MuggleMe · 22/05/2025 19:03

It's very weak of your dp to agree to leave you out but it's the bride's day, perhaps she's grieving her mum at this milestone occasion and is struggling to see her dad with someone else. It's not your dp's place to insist.

Sounds like he's hurting you to keep the peace with wider family.

I wouldn't take it too personally but I would be thinking carefully about the kind of man you're with.

This.
I would take this as a warning for future occurrences of life. If his daughter had children, would you be excluded from their birthday parties, school events etc...

SparklesGlitter · 24/05/2025 08:29

This is awful behaviour by them. They don’t get to dictate. Was he meant to live on his own for the rest of his days? you married well after she died and I’m sure she is kept ‘alive’ in so many ways. As a widow myself who married 4 years after my fiance died I think they are being totally out of line. I could go on but I think you know what I’m saying.
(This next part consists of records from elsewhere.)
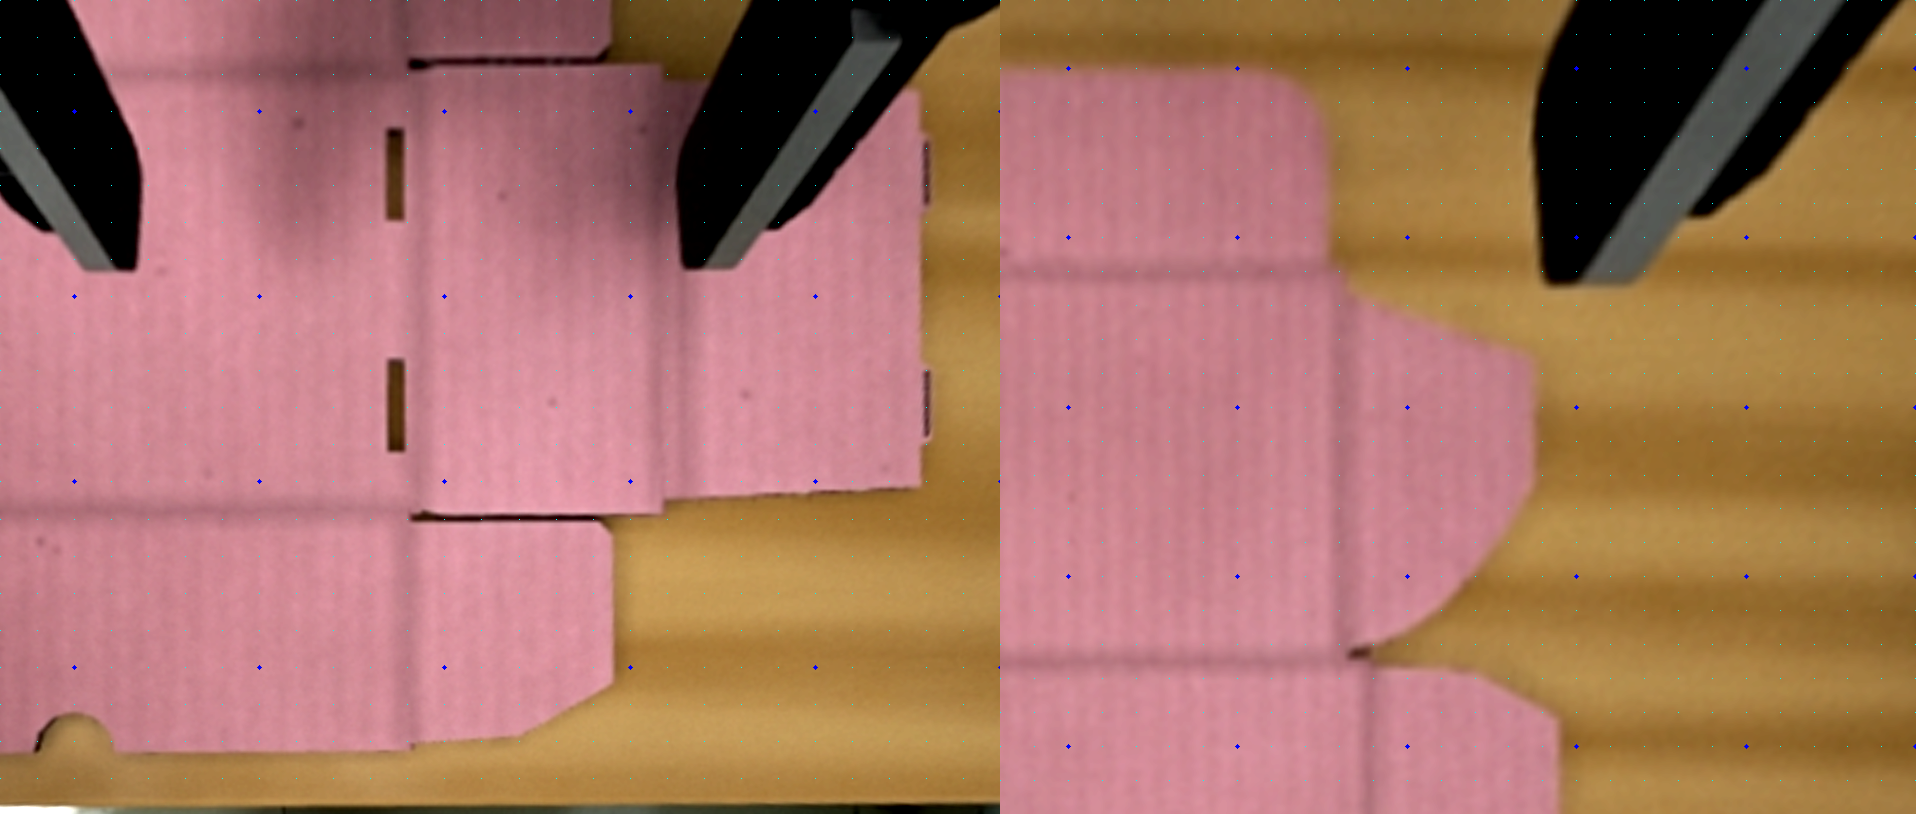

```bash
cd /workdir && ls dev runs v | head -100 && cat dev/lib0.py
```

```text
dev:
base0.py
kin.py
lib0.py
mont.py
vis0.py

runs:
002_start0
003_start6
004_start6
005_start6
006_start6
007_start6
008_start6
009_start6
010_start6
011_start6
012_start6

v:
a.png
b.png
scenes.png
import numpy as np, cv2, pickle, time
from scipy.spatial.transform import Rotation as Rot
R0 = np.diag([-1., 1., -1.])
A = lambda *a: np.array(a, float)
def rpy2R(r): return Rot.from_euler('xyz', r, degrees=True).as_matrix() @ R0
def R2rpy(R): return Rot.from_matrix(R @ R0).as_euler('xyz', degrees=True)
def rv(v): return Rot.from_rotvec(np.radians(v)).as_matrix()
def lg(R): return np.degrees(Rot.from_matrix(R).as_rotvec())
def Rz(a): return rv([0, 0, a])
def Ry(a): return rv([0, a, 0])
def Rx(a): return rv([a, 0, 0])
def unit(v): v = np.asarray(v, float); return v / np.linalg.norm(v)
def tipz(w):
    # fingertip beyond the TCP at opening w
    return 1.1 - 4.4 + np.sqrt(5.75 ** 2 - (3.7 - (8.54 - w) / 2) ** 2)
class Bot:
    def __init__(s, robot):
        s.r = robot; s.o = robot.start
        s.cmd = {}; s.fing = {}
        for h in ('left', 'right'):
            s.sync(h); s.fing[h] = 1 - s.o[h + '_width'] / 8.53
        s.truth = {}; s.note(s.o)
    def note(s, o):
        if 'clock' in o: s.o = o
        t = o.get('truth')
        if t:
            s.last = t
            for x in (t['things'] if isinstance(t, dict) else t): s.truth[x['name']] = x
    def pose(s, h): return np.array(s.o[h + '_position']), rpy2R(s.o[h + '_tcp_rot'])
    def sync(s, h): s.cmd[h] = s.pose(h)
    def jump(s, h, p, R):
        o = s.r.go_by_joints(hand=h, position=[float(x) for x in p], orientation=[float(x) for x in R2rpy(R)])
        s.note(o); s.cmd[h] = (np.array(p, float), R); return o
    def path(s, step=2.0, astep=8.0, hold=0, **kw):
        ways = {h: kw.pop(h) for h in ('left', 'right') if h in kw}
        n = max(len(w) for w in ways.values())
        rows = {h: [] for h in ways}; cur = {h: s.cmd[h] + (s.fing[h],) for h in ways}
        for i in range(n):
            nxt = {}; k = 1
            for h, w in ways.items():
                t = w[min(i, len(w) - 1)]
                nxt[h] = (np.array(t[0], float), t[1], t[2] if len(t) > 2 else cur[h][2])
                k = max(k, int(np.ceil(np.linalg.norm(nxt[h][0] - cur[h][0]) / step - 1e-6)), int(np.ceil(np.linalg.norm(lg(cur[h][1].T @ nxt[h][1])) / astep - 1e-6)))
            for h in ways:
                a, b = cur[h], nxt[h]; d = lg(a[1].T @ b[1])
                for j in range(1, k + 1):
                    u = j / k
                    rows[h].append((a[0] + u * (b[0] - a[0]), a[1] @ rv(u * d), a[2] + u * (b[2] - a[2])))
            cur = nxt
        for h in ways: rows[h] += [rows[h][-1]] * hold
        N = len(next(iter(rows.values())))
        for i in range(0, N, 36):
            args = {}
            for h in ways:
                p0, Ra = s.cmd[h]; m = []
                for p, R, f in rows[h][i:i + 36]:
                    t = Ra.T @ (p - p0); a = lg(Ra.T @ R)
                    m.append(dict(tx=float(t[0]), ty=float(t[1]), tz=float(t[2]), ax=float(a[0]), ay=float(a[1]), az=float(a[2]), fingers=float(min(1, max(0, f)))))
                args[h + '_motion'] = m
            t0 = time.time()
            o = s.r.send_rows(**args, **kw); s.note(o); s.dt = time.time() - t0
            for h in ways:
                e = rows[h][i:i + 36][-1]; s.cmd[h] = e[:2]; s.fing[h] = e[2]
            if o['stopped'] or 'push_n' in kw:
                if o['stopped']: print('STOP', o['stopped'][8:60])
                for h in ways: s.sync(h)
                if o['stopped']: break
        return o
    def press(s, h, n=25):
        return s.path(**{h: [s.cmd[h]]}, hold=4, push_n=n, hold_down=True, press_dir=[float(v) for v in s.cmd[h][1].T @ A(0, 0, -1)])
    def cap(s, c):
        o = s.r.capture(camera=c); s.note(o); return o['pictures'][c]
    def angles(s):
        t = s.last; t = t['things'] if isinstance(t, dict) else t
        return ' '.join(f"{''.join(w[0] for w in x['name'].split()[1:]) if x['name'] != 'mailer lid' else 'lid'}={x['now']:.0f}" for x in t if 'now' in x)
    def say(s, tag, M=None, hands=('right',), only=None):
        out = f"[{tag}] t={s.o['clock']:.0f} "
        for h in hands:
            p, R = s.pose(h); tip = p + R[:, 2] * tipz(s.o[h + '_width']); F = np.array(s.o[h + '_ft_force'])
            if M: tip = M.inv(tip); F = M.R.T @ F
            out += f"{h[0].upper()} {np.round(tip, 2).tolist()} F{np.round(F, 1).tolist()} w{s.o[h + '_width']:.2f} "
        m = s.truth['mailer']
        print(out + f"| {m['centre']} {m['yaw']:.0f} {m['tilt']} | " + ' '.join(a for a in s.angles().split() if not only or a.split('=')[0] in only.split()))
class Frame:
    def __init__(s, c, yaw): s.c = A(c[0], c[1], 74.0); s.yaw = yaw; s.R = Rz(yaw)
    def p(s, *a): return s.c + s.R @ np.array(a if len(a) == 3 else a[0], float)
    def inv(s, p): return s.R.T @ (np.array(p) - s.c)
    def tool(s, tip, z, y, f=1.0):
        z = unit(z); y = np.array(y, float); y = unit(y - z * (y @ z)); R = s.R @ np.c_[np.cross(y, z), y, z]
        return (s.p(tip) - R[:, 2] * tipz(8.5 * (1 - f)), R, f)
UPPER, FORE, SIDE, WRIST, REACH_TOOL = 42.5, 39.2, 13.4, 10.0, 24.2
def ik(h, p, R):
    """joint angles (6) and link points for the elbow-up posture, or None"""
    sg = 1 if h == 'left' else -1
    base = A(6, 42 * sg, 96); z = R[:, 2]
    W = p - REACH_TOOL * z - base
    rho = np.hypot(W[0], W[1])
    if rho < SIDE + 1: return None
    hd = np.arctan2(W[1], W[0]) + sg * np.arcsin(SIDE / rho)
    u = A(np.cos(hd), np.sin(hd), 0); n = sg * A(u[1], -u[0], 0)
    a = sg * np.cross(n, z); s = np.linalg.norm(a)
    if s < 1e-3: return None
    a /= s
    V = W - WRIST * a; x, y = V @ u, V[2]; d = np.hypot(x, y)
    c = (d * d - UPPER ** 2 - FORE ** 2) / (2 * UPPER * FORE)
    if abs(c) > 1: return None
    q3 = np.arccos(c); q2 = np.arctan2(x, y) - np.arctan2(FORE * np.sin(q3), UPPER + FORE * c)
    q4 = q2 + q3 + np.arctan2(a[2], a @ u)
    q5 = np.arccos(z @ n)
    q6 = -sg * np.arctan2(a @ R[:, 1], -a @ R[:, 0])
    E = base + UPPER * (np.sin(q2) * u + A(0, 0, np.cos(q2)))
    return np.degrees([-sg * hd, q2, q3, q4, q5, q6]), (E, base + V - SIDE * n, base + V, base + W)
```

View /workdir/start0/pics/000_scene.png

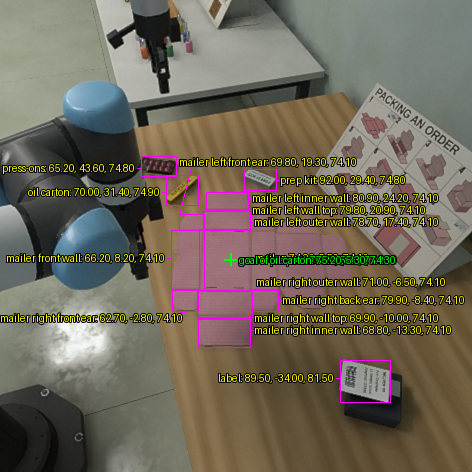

DP needs to put his foot down because they’ve got no consideration for the feelings of your SD and what she wants and has been through in the past.

CrazyGoatLady · 24/05/2025 08:37

I also think the bride should be adult enough to apologise to both her dad and OP for the hurt caused by having to exclude her at the last minute. It would go a long way I would imagine to show some consideration for OP's feelings and apologise directly rather than do all the messaging through her father.

Even if we can't necessarily change a decision we have made, didn't intend to hurt someone else, or were in an impossible bind where at least one party would be hurt no matter what we did, we can still apologise for the impact on others, and if I was this young woman's parent, I'd be suggesting to her that she needed to do that.

IkeaJesusChrist · 24/05/2025 08:41

The aunt, uncle, bride and partner sound absolutely awful.

The mother has been dead for nine years, OP has been with her partner for five years, they need to get a grip.

I'd be dumping the partner if I were OP.

GoldEagle · 24/05/2025 08:45

FlakyCritic · 23/05/2025 18:50

Yes, I agree with others. You sound self-absorbed wanting end a relationship over some bloody wedding! It's not your DP's fault! What is he supposed to do?

Honestly, what do you expect him to do?

Just suppose he demanded you go. But his daughter - who doesn't even really know you or have a relationship with you - sides with her mother's family. Then what? Are you going to make her father choose between his daughter and you?

Perhaps it would be good if you do re-think it as your behaviour isn't fair on him. You seem too overly dramatic and self-absorbed. Stop making it about you.

OP was involved with planning the wedding with the bride so it cannot be said that they barely know each other. And uninviting her two days before the wedding is just down right nasty and cruel. I understand the bride and DP were put in a very differcult position but DP chose not support OP. It not a relationship I would want to continue with.